The choice of targets and means
The ultimate elimination of any threat that might reach Japan in a manner conducive to protecting national interests. A ‘rigid’ reading of this objective could be seen as a limit to possible diplomatic negotiations in the event of a crisis. This would not allow for the conclusion of agreements that provided for a limitation of national interests as defined above. Perhaps the wound caused by the intervention of the ‘Eastern Triple Alliance’ (Russia, France and Germany), which forced Japan to give up the Liaodong Peninsula, acquired in 1895 with the Treaty of Shimonoseki at the end of the first Sino-Japanese war, is still open.
- Achieving technological, economic and industrial sovereignty. International cooperation with like-minded countries (which does not necessarily mean “friends”) will have to be competitive. On the one hand, the self-sufficiency of the Japanese economic structure must be preserved; on the other hand, other countries must be put in a position where they cannot do without Japanese technologies.
- Building a new international order. By qualifying itself as a ‘major global actor’, Japan is claiming a central role in achieving a new balance, not only in regional scenarios, by formalising its commitment to intervene in advance in the event of unilateral actions aimed at changing the status quo.

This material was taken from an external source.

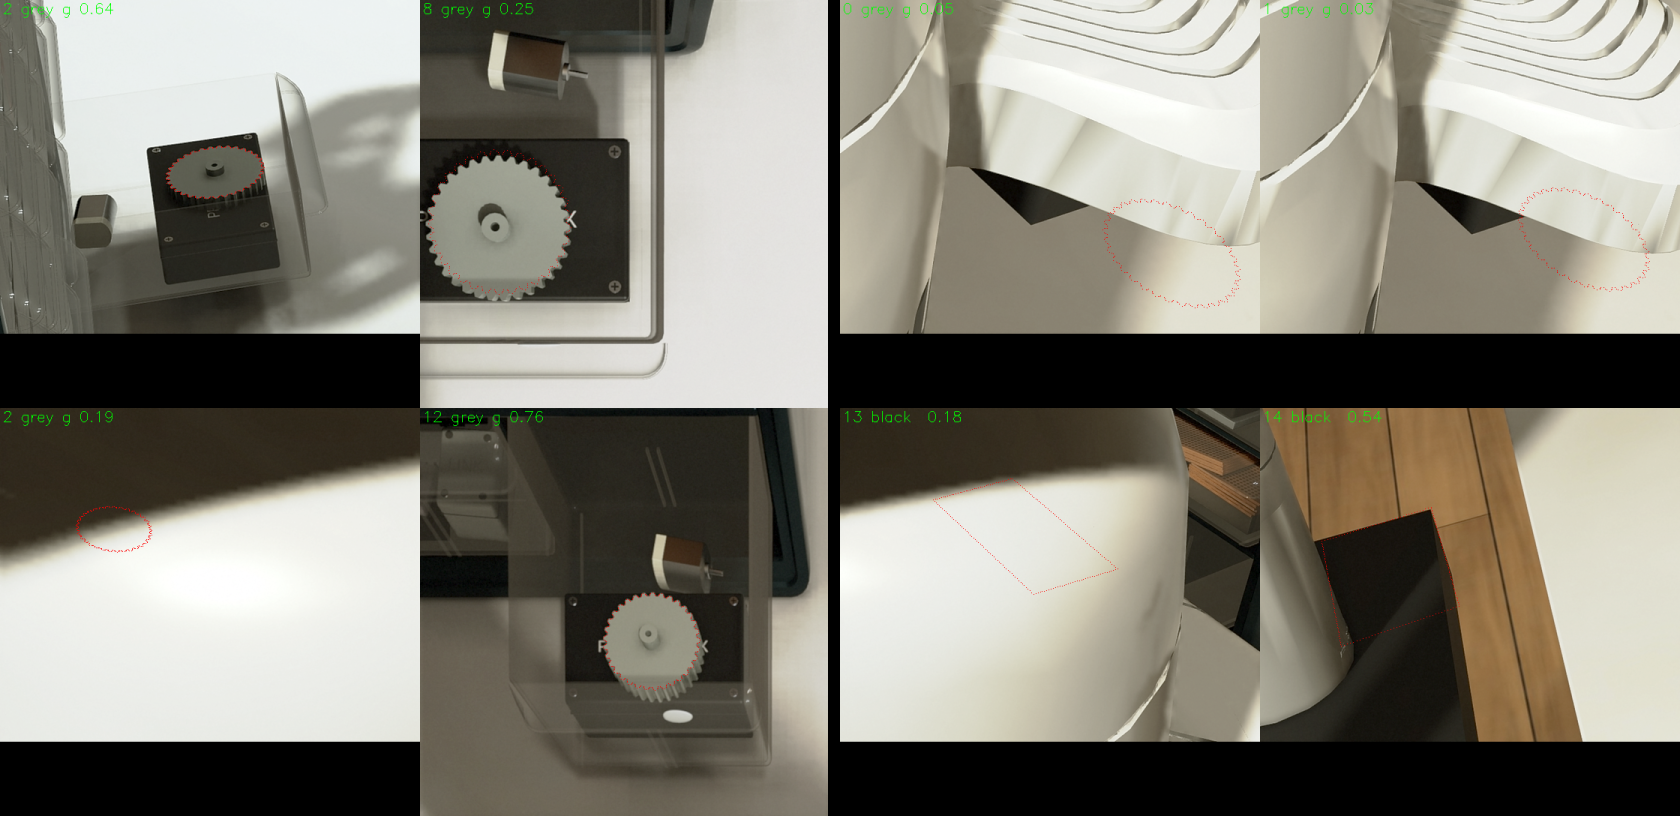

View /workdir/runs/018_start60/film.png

- Taking an active role in addressing global issues such as climate change and pandemics. Pursuing these objectives is entrusted to the synergy between the various levels of political action and the private sector. The public contribution is entrusted with strengthening diplomatic relations, reinforcing the ‘floating fortress’ policy, supporting a free market investment policy and playing a central role in the global supply chain. The private sector is invited to increase cooperation in developing national security technologies and preventing critical information theft.
Conclusions
Japan’s national security strategy is an evolution rather than a revolution. On the one hand, it deals with the consequences of technological development and economic change. On the other hand, it updates — but in continuity — a political vision built in the second half of the 19th century and developed from the second post-war period onwards.

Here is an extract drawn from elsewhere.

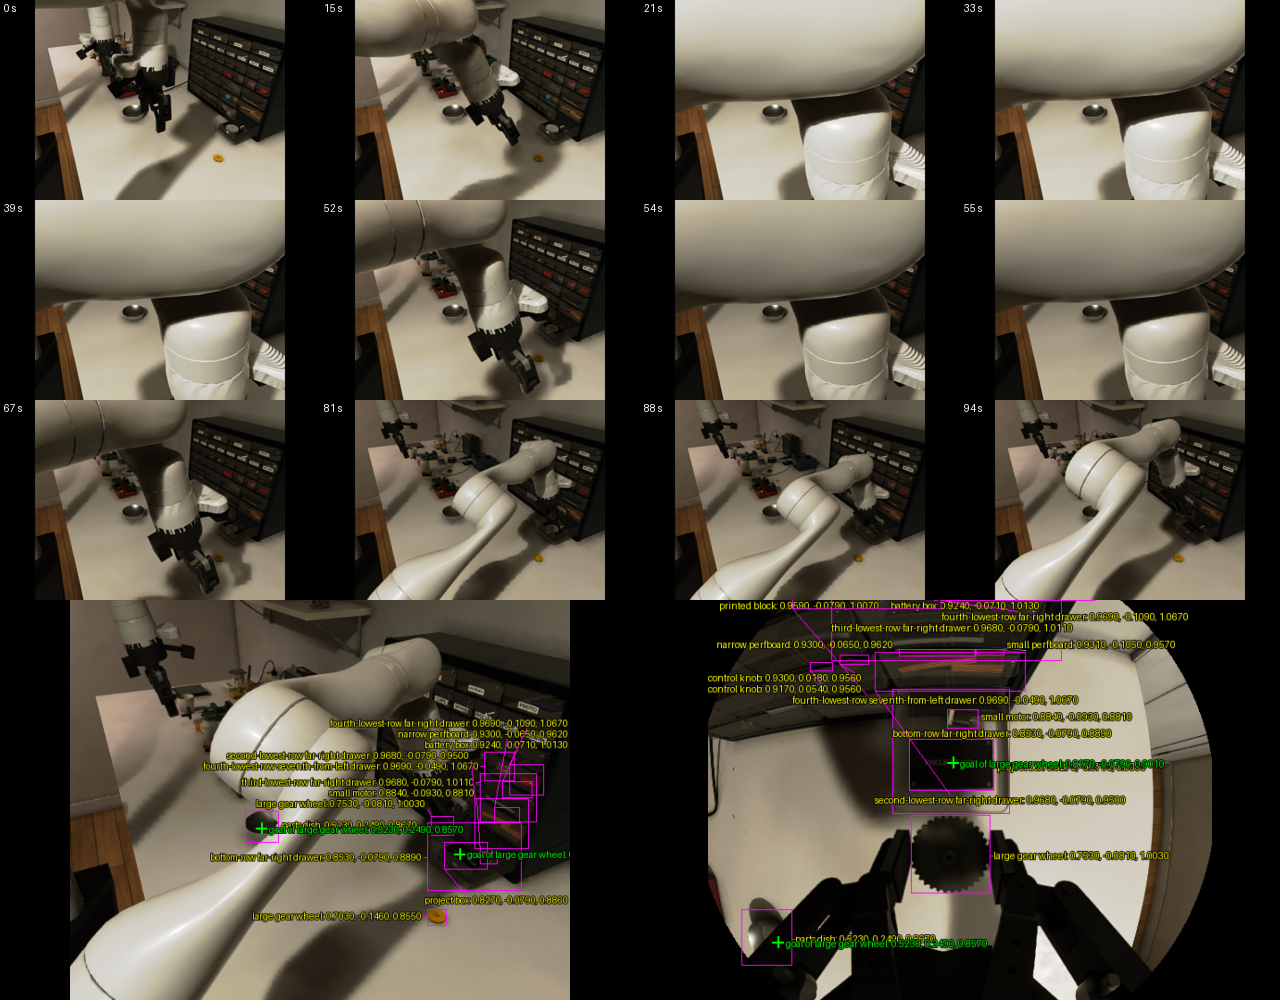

The new element is undoubtedly the end of the ‘military prejudice’ that prevented Japan from developing an offensive apparatus and intervening outside its borders. Formally, nothing has changed in the Japanese constitution, but in substance, albeit in (relatively) small steps, things are changing. So far, it cannot be said that this new national security strategy legitimises Japan to protect its interests by unilaterally deploying expeditionary forces. At the same time, however, it indicates the political will to resume a role beyond regional borders and purely economic spheres and declare itself firmly on the side of the advocates of international legality.

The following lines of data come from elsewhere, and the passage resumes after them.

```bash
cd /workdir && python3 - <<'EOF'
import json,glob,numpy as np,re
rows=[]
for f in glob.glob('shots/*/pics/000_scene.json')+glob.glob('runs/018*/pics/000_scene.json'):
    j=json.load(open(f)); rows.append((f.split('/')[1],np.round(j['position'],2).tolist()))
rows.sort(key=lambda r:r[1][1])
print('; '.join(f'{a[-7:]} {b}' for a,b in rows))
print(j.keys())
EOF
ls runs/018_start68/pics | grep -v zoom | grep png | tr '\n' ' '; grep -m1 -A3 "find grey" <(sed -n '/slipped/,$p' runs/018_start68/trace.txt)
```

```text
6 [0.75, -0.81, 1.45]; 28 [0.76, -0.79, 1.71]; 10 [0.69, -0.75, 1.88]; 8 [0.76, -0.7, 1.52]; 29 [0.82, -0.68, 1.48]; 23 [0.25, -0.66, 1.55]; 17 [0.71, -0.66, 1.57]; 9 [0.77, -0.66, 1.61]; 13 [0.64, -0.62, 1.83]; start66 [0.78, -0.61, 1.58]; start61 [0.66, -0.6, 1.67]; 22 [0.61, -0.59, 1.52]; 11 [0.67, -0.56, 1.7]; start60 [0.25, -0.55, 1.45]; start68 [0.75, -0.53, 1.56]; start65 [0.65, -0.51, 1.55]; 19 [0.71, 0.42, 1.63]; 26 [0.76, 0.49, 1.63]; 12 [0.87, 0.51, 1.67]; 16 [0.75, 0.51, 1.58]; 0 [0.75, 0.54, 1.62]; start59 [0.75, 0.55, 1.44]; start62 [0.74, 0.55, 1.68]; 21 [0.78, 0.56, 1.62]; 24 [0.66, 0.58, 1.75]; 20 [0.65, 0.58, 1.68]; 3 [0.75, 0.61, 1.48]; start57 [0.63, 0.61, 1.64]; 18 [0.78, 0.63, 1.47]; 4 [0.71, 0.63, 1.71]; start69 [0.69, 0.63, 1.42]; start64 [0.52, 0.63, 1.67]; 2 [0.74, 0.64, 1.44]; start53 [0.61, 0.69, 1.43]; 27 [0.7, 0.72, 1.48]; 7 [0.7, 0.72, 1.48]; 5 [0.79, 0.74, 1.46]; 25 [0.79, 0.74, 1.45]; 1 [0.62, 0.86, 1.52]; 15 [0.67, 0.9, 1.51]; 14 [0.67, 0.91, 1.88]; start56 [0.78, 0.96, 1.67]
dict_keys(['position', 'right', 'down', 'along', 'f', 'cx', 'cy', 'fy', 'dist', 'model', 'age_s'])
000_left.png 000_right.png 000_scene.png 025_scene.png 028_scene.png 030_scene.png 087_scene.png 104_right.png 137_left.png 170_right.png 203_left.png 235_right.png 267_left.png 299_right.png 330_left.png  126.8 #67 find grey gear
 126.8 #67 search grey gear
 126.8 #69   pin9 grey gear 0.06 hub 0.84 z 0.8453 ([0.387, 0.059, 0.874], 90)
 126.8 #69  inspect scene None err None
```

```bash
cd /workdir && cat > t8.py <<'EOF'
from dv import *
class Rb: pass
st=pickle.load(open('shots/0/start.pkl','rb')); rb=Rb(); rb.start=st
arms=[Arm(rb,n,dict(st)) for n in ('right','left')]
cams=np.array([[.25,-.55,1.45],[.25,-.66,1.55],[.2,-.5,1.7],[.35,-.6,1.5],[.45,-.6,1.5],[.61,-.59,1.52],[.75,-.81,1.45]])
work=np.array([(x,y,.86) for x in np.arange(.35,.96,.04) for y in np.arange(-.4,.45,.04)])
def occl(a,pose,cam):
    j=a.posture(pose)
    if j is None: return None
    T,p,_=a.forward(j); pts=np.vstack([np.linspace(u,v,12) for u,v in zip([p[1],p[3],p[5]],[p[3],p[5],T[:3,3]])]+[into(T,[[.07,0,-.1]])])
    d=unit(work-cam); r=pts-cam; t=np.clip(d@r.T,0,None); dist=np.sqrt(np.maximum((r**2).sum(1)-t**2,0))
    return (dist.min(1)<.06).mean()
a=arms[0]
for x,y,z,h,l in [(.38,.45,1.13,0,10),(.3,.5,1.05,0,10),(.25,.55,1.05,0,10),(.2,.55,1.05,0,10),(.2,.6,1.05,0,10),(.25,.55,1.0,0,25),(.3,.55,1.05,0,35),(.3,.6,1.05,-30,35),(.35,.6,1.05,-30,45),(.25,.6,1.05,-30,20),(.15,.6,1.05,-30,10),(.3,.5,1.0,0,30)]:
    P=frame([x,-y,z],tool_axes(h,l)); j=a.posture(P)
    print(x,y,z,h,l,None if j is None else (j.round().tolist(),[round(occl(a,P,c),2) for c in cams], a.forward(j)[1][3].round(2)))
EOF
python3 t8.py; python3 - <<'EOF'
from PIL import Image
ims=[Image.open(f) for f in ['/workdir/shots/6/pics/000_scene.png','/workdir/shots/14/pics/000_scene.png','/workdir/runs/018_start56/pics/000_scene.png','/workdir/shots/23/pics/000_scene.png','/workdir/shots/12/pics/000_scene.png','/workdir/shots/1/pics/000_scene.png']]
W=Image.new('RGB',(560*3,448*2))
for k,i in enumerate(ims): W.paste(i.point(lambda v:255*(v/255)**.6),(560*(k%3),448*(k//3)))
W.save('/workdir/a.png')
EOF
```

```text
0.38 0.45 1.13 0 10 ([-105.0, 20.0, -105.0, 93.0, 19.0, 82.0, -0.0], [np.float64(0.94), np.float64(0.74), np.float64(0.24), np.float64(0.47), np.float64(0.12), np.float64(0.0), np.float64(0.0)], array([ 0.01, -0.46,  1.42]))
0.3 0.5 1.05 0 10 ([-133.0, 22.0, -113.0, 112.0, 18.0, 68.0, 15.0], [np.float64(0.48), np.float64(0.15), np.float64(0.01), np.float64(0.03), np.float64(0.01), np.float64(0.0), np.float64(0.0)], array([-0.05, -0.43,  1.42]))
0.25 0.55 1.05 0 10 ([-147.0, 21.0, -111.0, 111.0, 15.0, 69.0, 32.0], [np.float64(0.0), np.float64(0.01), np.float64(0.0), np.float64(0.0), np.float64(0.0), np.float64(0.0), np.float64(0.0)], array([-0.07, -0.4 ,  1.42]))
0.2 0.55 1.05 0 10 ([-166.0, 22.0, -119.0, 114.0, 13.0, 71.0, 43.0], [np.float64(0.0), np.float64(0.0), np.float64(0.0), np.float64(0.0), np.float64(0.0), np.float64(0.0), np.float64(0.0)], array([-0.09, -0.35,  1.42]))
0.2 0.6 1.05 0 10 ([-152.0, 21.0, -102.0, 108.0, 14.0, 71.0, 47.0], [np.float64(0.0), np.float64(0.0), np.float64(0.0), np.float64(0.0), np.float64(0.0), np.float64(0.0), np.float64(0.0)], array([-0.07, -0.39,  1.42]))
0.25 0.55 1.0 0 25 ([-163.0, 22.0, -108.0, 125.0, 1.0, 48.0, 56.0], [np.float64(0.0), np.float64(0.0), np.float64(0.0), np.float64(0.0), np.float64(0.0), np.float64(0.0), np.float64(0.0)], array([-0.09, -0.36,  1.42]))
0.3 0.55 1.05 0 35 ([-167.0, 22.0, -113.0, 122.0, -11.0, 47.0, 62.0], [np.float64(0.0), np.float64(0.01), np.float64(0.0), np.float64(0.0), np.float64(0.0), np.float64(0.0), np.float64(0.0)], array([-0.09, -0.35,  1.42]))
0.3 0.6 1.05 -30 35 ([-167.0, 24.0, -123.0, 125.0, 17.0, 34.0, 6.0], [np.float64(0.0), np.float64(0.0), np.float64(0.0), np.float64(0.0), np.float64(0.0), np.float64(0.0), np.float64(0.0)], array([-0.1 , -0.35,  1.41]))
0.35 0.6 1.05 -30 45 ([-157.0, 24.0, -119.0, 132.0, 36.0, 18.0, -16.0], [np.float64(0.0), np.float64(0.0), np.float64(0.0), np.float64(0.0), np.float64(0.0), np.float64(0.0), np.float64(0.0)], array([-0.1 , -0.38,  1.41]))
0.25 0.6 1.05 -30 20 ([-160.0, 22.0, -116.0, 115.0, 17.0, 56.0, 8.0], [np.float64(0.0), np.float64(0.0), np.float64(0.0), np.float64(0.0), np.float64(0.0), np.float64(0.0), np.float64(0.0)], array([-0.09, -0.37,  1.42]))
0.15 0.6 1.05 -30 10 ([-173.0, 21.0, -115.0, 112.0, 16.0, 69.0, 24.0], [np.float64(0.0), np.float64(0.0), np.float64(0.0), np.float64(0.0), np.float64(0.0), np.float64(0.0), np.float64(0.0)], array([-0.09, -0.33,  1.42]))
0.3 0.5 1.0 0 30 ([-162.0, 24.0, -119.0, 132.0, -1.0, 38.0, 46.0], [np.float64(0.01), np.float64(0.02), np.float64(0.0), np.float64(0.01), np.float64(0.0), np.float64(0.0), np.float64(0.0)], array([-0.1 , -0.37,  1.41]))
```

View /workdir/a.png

The great absentee in this political strategy is the European Union. It is never mentioned as an interlocutor, given the explicit reference to individual European nations, which, as in the case of the UK, do not necessarily coincide with the EU.
Italy’s strategic role remains to be defined. Military cooperation agreements such as those with the UK seem unlikely. It is possible, however, that joint participation in the Tempest project could provide a first point of contact for a technology transfer — or rather an “exchange” — in the very high technology sector, with all the not-inconsiderable positive consequences in terms of research, development and the international strengthening of the defence industrial sector.